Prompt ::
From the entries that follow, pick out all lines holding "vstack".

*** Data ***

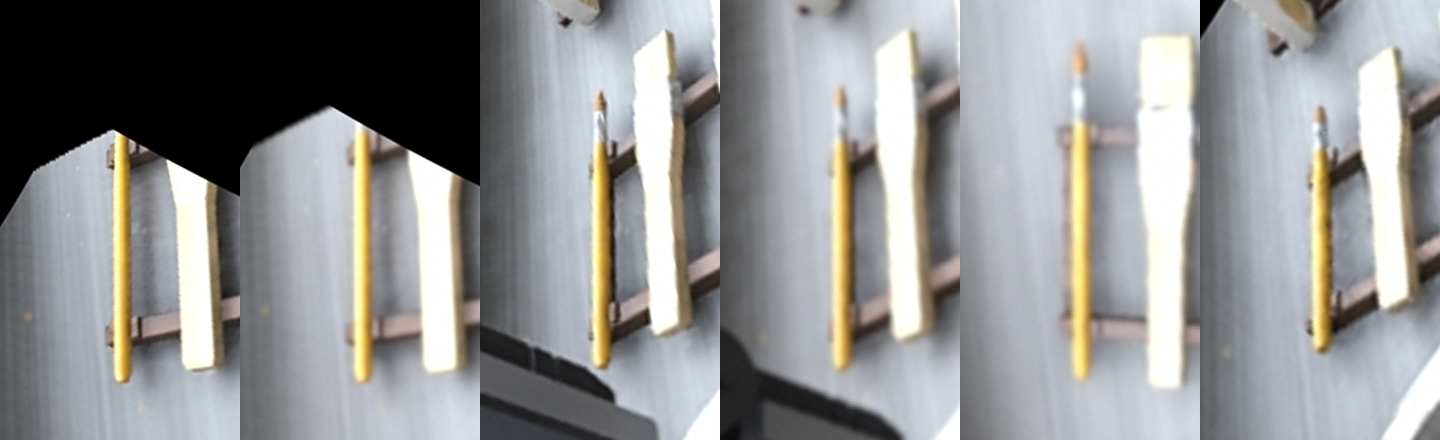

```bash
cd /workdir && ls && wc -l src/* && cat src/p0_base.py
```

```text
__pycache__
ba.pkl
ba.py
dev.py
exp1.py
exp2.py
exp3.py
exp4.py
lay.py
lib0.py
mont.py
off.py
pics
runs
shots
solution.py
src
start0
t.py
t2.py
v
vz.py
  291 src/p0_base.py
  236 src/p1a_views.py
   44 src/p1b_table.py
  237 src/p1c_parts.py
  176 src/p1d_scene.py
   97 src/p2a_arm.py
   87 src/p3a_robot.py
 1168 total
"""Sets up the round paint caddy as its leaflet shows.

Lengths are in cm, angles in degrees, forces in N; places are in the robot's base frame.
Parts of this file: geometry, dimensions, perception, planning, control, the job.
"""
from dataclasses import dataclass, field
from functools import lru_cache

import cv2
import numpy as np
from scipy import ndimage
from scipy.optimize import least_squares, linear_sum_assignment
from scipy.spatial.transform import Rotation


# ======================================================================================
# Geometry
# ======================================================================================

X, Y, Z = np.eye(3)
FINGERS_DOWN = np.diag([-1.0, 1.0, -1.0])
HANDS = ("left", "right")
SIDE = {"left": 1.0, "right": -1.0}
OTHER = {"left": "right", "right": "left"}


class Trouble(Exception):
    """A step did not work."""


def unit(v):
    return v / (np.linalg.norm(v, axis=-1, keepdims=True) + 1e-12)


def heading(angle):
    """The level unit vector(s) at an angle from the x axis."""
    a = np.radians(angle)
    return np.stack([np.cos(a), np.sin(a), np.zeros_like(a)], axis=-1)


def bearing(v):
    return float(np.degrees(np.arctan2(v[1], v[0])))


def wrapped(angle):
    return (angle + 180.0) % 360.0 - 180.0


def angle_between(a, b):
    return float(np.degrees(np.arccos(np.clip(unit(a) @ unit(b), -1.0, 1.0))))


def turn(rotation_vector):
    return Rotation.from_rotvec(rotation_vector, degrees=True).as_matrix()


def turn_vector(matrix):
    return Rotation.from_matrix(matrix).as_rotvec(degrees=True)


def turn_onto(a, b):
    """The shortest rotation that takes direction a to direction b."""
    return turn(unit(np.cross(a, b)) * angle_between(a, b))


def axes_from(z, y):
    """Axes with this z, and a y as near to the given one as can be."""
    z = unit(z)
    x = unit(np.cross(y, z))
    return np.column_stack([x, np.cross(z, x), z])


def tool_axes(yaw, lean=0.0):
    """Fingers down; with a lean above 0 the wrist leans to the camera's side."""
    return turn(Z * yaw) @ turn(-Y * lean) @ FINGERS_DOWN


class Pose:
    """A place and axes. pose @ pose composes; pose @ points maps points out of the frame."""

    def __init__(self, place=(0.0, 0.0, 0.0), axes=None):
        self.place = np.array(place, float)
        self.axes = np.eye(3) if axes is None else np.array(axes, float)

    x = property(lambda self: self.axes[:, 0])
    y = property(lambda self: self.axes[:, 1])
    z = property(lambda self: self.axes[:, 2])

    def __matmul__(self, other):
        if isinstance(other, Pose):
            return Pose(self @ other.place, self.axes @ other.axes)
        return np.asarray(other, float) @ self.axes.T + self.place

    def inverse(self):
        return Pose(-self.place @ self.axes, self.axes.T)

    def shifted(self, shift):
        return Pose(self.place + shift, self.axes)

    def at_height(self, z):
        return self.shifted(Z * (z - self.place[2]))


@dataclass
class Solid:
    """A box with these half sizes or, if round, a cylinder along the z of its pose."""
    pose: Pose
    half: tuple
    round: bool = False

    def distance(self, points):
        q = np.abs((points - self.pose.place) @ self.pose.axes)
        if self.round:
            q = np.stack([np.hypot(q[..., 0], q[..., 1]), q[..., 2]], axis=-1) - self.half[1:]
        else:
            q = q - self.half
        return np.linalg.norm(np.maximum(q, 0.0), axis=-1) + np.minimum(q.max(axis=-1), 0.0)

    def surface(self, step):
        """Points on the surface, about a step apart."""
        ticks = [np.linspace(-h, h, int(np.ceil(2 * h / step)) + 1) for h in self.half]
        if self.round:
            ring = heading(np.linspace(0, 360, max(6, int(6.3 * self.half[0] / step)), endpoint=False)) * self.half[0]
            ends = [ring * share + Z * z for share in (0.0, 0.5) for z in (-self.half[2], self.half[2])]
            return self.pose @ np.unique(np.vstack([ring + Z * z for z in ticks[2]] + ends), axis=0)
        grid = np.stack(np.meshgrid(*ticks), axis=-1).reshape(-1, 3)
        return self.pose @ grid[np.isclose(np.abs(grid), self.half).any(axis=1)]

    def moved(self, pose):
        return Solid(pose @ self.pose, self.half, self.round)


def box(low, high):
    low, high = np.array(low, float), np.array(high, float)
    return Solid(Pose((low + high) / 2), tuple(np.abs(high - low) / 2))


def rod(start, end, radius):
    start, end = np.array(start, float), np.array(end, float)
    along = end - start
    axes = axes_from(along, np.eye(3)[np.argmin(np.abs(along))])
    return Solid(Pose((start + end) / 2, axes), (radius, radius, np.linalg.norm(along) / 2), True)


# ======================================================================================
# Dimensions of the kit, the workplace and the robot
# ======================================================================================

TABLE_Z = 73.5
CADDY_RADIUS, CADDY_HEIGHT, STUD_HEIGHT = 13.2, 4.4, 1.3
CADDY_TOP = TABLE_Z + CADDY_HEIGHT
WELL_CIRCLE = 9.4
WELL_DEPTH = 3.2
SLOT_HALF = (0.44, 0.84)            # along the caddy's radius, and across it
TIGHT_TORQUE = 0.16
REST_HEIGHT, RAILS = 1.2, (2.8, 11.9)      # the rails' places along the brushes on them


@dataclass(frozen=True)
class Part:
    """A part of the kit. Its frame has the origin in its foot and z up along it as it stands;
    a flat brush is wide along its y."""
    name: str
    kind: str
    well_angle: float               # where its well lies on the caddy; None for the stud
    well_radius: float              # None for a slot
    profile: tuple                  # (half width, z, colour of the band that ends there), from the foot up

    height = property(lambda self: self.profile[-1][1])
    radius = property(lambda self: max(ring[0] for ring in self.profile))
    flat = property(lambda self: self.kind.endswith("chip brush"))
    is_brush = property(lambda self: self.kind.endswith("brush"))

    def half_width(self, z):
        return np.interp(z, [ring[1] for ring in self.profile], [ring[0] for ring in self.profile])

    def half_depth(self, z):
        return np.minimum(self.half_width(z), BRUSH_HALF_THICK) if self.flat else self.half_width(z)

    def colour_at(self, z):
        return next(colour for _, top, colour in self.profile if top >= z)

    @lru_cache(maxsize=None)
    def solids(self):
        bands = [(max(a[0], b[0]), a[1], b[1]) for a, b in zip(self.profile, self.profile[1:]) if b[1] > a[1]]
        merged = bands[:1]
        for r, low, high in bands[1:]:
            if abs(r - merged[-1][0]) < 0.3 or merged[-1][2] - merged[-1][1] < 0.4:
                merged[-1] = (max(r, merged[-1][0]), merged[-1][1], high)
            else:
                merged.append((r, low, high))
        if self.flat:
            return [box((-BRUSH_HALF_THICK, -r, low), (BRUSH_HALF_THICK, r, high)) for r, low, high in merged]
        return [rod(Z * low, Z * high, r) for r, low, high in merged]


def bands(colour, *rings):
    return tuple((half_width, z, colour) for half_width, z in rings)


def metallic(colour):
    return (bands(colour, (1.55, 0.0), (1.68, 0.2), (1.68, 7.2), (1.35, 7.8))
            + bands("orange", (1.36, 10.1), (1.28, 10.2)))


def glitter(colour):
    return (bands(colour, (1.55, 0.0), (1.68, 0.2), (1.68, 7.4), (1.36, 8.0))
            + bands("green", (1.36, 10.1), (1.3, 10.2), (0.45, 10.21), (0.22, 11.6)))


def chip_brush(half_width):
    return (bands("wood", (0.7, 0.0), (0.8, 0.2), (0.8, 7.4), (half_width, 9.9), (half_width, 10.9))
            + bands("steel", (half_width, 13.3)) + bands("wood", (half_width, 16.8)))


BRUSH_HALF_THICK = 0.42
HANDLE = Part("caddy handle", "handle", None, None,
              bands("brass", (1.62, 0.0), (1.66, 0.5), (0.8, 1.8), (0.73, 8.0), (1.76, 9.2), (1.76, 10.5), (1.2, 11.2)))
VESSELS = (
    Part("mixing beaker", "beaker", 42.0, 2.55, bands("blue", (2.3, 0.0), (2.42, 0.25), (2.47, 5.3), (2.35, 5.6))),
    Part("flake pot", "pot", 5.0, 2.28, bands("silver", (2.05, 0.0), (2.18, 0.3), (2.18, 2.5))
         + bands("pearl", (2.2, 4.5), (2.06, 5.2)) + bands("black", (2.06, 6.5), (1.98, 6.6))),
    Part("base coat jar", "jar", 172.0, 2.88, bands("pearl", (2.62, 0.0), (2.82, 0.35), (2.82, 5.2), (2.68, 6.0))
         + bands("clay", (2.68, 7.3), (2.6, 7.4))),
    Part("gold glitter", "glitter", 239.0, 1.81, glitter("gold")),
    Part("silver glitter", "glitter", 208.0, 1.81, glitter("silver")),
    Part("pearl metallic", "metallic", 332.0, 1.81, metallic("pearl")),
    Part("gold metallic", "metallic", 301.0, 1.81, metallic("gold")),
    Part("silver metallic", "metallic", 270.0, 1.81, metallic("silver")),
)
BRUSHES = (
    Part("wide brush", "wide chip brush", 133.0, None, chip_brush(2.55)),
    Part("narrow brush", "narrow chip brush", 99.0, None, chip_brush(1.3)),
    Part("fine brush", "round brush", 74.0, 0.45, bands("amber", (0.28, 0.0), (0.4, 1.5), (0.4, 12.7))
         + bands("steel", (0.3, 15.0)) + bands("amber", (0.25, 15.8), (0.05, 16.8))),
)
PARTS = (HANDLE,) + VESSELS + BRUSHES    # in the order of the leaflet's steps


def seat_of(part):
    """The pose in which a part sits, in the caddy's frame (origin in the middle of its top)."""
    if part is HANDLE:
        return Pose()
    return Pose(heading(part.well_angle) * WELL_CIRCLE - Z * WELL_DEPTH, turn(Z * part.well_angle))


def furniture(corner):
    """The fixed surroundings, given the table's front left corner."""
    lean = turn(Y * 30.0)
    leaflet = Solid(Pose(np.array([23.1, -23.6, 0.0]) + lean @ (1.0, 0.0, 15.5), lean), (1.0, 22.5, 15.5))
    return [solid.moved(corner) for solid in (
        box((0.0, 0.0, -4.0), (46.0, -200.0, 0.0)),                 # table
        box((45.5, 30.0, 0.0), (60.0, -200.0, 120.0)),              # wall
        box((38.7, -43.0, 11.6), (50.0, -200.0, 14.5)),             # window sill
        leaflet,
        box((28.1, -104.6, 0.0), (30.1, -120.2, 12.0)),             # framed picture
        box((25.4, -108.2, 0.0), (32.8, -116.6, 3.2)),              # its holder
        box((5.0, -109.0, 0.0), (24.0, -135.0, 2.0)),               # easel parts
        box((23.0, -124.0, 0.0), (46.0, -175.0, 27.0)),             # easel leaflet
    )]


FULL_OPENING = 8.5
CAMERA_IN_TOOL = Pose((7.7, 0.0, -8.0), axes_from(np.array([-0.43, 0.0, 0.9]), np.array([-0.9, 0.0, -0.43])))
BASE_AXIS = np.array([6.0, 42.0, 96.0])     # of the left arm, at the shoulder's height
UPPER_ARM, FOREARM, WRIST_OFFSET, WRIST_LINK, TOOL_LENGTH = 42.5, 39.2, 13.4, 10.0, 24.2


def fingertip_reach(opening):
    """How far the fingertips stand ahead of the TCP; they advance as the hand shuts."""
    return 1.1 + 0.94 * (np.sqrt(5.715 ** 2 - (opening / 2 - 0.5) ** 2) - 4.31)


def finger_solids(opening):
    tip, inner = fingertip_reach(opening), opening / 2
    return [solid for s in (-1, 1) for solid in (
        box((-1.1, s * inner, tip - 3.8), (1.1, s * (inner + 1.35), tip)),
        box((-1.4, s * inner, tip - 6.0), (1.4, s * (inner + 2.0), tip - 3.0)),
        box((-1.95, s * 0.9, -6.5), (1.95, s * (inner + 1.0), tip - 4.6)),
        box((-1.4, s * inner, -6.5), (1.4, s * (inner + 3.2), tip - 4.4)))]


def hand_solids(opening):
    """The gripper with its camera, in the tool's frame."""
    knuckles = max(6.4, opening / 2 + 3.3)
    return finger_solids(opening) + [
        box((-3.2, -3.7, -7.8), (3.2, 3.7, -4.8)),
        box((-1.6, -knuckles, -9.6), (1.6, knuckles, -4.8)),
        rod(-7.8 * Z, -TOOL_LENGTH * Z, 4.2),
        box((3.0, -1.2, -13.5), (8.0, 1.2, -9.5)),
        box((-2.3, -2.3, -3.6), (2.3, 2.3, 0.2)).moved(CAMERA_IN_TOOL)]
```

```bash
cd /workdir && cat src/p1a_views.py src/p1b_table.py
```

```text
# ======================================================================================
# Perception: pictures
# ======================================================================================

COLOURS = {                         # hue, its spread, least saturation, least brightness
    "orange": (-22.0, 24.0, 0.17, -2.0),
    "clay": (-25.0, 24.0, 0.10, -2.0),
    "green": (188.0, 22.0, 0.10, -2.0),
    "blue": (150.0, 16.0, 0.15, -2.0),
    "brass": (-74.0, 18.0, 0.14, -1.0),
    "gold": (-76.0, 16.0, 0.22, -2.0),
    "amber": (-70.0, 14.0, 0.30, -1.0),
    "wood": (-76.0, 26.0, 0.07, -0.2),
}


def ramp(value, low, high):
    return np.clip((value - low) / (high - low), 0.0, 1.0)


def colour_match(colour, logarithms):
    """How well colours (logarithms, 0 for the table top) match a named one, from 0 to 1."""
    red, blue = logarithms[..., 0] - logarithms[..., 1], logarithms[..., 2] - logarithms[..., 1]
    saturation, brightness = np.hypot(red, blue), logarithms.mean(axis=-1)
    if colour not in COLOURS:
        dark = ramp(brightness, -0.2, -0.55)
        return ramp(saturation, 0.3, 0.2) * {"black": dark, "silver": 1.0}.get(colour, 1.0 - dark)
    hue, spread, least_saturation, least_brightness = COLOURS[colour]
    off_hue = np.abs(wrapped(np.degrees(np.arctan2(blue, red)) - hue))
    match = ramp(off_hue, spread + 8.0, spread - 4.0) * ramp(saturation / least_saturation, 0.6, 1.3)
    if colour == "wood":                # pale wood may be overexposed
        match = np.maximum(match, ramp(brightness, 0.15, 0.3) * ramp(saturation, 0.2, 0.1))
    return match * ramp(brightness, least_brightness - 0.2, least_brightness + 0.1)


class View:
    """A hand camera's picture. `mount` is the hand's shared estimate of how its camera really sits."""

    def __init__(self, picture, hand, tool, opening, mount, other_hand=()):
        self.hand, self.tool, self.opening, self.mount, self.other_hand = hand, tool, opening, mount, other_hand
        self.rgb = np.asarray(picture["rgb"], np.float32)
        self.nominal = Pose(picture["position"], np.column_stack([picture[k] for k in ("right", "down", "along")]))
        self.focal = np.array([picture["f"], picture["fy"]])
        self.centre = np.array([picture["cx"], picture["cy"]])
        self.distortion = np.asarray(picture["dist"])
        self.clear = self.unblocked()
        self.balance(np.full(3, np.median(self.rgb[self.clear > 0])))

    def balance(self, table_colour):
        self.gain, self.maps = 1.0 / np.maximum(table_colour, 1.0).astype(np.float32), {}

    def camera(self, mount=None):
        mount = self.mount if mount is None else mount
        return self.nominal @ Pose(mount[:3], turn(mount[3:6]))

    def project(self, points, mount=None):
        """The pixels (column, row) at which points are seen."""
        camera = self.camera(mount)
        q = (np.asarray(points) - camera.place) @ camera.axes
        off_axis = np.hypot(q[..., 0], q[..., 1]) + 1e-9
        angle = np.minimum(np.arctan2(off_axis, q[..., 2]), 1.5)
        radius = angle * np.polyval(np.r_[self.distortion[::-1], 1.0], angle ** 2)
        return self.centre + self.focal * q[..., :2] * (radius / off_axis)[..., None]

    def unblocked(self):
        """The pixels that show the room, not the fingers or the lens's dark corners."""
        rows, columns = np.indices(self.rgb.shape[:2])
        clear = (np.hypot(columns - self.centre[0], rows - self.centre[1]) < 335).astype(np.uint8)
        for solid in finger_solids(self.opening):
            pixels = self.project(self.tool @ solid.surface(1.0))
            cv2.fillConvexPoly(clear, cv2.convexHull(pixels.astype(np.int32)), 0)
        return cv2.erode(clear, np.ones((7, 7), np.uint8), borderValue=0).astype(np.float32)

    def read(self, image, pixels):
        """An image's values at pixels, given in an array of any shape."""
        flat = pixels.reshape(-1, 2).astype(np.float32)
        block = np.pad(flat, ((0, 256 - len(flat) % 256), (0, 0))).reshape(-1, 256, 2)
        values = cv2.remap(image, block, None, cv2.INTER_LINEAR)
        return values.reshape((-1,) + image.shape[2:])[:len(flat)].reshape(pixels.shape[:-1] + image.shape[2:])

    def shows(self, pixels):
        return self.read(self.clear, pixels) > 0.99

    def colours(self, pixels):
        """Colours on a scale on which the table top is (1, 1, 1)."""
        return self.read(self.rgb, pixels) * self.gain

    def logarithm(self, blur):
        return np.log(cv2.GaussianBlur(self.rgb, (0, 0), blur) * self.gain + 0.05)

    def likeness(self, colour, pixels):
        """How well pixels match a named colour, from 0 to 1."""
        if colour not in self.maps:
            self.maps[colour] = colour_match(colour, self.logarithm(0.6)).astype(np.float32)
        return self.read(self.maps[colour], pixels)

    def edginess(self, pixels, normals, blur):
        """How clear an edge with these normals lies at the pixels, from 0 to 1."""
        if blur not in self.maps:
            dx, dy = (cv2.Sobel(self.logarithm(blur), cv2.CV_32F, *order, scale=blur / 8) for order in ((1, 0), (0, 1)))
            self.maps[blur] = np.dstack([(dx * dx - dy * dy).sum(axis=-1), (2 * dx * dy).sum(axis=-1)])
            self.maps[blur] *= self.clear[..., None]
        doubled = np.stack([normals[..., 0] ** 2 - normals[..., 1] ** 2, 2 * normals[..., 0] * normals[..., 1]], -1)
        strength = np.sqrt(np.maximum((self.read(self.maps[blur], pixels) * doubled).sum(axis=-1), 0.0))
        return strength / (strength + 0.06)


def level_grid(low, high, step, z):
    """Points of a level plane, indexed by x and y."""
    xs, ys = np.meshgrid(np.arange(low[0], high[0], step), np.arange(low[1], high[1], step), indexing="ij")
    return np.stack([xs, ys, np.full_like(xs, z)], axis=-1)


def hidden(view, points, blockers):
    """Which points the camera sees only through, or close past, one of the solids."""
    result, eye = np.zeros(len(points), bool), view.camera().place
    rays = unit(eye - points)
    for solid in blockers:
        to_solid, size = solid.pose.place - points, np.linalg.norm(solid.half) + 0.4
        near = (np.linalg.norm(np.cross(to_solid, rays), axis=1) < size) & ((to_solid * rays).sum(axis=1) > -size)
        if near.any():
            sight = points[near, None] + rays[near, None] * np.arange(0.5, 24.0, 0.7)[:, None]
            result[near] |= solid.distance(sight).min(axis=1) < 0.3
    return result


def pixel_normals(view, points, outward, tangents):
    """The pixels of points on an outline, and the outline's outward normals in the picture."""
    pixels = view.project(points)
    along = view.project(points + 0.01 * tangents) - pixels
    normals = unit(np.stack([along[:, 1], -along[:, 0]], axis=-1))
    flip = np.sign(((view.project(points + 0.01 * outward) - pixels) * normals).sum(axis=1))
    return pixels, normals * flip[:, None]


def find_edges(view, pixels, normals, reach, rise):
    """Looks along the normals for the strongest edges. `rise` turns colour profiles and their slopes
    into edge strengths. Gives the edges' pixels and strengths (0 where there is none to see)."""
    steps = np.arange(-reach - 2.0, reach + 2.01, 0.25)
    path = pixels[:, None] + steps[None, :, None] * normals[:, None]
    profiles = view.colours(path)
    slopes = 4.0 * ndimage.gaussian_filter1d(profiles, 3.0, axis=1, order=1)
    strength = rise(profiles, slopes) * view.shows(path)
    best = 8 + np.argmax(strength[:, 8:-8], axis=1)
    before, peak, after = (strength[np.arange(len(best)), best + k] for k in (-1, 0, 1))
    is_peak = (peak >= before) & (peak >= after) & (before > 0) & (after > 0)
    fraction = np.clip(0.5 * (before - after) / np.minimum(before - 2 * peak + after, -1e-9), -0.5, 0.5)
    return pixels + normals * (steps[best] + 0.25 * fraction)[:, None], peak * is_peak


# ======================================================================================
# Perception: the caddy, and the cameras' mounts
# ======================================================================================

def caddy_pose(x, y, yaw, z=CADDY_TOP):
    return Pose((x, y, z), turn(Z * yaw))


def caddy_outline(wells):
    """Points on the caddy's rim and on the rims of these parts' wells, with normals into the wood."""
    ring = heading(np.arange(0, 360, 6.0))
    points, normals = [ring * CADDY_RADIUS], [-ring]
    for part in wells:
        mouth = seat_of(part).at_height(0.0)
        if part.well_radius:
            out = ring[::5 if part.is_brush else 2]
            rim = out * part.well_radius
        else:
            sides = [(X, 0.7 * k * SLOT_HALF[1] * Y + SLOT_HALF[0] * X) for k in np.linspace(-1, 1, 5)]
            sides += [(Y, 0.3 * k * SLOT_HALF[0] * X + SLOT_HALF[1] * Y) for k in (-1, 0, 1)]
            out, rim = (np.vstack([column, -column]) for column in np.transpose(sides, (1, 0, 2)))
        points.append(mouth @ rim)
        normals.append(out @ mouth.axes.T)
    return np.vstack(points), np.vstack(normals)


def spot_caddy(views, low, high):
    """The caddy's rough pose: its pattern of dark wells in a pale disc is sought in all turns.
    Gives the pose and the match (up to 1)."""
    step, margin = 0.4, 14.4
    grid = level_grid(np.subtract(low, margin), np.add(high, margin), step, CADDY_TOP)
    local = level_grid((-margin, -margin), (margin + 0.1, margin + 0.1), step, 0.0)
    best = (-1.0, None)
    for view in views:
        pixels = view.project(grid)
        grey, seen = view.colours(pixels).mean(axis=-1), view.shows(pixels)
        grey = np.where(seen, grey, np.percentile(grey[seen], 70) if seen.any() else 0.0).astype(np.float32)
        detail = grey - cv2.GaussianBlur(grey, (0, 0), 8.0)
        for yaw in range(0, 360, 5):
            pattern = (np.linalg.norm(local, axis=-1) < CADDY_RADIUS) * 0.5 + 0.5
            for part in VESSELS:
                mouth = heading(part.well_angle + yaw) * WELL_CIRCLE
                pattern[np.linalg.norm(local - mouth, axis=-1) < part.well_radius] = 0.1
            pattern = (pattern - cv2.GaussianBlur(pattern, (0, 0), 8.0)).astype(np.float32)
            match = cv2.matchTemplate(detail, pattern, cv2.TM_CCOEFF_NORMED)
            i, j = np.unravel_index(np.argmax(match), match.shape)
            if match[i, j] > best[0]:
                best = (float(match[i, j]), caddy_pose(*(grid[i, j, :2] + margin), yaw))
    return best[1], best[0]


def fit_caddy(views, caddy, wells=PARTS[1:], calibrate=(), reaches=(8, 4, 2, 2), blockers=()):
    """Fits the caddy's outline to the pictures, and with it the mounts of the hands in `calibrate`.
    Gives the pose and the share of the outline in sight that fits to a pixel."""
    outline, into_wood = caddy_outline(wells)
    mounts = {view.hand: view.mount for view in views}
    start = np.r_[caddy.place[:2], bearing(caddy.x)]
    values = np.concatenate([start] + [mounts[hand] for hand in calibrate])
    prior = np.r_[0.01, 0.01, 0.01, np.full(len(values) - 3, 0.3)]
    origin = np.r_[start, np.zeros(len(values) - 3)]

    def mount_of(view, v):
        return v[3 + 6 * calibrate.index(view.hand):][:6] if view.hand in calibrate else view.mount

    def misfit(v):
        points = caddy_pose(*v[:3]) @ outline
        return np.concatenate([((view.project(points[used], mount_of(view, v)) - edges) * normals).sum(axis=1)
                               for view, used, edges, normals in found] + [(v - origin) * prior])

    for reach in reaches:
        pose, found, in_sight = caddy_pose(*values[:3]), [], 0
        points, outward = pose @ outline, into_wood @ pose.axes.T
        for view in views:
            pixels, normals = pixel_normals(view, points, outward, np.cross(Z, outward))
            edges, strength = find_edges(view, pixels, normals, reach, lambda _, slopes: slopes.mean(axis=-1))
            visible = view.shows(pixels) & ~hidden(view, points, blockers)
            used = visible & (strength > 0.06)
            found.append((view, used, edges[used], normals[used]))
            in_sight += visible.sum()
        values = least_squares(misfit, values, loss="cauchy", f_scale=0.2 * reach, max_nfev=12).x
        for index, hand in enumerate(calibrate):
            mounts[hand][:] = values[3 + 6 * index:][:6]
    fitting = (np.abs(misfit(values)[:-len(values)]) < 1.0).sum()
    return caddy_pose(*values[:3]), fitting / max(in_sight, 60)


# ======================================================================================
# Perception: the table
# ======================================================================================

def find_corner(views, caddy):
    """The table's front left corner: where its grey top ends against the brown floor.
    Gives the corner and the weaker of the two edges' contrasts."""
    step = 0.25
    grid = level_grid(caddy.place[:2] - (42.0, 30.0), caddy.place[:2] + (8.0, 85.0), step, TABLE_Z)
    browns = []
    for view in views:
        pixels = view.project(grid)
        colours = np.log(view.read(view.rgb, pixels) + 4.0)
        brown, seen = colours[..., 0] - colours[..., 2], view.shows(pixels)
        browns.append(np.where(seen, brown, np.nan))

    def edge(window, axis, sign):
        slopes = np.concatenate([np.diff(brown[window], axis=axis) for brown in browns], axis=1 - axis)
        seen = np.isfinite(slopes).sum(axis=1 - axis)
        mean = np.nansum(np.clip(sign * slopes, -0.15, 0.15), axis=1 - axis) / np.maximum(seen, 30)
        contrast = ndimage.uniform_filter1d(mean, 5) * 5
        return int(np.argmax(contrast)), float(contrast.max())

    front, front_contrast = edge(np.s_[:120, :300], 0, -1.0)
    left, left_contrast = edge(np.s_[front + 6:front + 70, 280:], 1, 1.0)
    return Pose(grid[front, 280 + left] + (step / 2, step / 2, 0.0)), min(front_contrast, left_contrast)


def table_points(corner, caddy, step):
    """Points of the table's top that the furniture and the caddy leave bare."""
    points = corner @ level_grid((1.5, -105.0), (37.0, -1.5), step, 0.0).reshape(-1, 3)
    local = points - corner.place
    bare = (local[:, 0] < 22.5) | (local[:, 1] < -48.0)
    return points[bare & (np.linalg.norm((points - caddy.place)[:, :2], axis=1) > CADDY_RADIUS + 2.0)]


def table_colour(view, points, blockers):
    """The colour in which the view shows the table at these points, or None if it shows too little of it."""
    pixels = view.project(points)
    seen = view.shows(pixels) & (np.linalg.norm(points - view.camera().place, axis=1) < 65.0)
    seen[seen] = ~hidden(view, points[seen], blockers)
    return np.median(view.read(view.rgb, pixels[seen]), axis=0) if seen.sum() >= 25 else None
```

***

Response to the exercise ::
            return self.pose @ np.unique(np.vstack([ring + Z * z for z in ticks[2]] + ends), axis=0)
            out, rim = (np.vstack([column, -column]) for column in np.transpose(sides, (1, 0, 2)))
    return np.vstack(points), np.vstack(normals)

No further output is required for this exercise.